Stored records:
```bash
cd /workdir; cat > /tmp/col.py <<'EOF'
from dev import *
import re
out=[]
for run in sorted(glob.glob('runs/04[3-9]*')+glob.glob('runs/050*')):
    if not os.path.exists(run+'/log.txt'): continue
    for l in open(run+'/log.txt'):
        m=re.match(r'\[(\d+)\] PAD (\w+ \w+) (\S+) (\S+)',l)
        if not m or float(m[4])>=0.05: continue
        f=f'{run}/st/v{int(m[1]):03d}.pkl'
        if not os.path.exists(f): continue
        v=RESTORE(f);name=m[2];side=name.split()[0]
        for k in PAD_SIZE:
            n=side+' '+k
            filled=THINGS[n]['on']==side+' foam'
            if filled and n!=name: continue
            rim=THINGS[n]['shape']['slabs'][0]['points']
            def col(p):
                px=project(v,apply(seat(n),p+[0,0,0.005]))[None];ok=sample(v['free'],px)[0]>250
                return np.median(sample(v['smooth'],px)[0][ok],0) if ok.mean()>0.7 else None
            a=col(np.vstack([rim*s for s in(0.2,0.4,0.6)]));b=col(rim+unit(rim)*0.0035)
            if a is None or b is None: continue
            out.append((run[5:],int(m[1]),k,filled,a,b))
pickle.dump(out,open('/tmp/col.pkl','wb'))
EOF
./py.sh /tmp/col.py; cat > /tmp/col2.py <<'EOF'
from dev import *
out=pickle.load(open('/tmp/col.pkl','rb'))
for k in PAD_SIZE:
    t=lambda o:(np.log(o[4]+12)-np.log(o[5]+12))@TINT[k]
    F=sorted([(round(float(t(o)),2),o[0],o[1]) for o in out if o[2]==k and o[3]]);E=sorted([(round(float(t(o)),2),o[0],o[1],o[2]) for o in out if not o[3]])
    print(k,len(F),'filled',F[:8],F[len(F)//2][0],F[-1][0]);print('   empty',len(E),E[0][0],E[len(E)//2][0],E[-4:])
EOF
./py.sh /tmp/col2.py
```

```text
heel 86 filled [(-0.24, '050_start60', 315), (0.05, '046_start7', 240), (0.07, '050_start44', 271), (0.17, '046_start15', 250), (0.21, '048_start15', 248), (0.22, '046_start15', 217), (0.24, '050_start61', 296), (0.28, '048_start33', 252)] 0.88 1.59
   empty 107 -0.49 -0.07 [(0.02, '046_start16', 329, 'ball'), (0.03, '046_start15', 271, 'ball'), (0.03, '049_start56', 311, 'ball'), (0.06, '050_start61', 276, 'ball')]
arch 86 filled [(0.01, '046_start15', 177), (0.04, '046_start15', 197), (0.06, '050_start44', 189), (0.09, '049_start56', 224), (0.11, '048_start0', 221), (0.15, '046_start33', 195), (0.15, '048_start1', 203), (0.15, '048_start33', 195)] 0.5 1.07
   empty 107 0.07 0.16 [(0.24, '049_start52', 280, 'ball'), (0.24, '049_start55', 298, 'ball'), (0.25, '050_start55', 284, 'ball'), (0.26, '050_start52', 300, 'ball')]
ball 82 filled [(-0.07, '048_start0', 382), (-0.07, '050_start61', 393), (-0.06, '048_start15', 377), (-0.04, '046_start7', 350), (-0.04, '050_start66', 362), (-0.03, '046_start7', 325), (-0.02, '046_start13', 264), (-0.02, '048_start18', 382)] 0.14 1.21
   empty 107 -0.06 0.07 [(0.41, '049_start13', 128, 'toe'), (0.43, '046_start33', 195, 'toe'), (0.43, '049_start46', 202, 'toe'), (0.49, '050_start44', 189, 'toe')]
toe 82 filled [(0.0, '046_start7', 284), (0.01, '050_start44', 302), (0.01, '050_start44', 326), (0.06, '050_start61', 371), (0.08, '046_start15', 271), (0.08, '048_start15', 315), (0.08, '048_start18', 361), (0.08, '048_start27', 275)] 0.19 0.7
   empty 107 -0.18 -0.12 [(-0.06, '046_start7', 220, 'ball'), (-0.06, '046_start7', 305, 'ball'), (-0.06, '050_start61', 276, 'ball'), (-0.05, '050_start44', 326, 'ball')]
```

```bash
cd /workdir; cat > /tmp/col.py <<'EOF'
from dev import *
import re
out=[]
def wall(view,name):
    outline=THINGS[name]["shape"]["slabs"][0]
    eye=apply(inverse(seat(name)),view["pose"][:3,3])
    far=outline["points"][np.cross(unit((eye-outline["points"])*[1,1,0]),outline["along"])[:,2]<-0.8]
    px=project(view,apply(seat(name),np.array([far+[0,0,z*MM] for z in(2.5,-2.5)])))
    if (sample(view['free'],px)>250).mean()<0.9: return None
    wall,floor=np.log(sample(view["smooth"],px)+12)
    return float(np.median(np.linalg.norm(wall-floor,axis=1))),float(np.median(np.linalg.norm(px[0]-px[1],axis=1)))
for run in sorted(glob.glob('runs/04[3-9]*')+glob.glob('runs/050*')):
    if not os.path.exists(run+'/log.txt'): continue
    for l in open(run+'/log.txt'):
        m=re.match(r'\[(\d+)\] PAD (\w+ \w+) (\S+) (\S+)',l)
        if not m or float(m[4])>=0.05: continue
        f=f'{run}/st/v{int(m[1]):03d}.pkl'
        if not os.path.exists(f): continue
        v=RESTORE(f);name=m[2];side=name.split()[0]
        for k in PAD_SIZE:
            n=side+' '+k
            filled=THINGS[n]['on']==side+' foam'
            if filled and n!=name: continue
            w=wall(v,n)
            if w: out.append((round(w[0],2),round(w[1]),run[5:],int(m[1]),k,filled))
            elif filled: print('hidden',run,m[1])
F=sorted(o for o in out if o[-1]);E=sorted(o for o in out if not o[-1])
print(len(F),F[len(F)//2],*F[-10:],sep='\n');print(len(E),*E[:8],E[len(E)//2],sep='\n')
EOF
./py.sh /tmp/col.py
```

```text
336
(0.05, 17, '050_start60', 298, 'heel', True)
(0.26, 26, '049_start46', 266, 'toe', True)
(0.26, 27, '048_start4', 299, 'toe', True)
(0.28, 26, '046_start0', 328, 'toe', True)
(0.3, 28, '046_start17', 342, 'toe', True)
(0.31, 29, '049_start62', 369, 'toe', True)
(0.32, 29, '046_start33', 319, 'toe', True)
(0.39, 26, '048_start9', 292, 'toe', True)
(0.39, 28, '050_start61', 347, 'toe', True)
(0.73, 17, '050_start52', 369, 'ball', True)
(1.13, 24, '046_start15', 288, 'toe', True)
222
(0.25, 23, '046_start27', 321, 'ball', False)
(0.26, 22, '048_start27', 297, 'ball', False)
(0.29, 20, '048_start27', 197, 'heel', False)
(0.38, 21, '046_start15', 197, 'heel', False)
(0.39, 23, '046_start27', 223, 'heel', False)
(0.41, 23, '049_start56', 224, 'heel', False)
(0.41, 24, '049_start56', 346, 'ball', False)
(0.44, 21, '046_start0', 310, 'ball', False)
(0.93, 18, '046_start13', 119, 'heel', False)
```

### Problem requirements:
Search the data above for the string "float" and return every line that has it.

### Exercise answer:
        if not m or float(m[4])>=0.05: continue
    F=sorted([(round(float(t(o)),2),o[0],o[1]) for o in out if o[2]==k and o[3]]);E=sorted([(round(float(t(o)),2),o[0],o[1],o[2]) for o in out if not o[3]])
    return float(np.median(np.linalg.norm(wall-floor,axis=1))),float(np.median(np.linalg.norm(px[0]-px[1],axis=1)))
        if not m or float(m[4])>=0.05: continue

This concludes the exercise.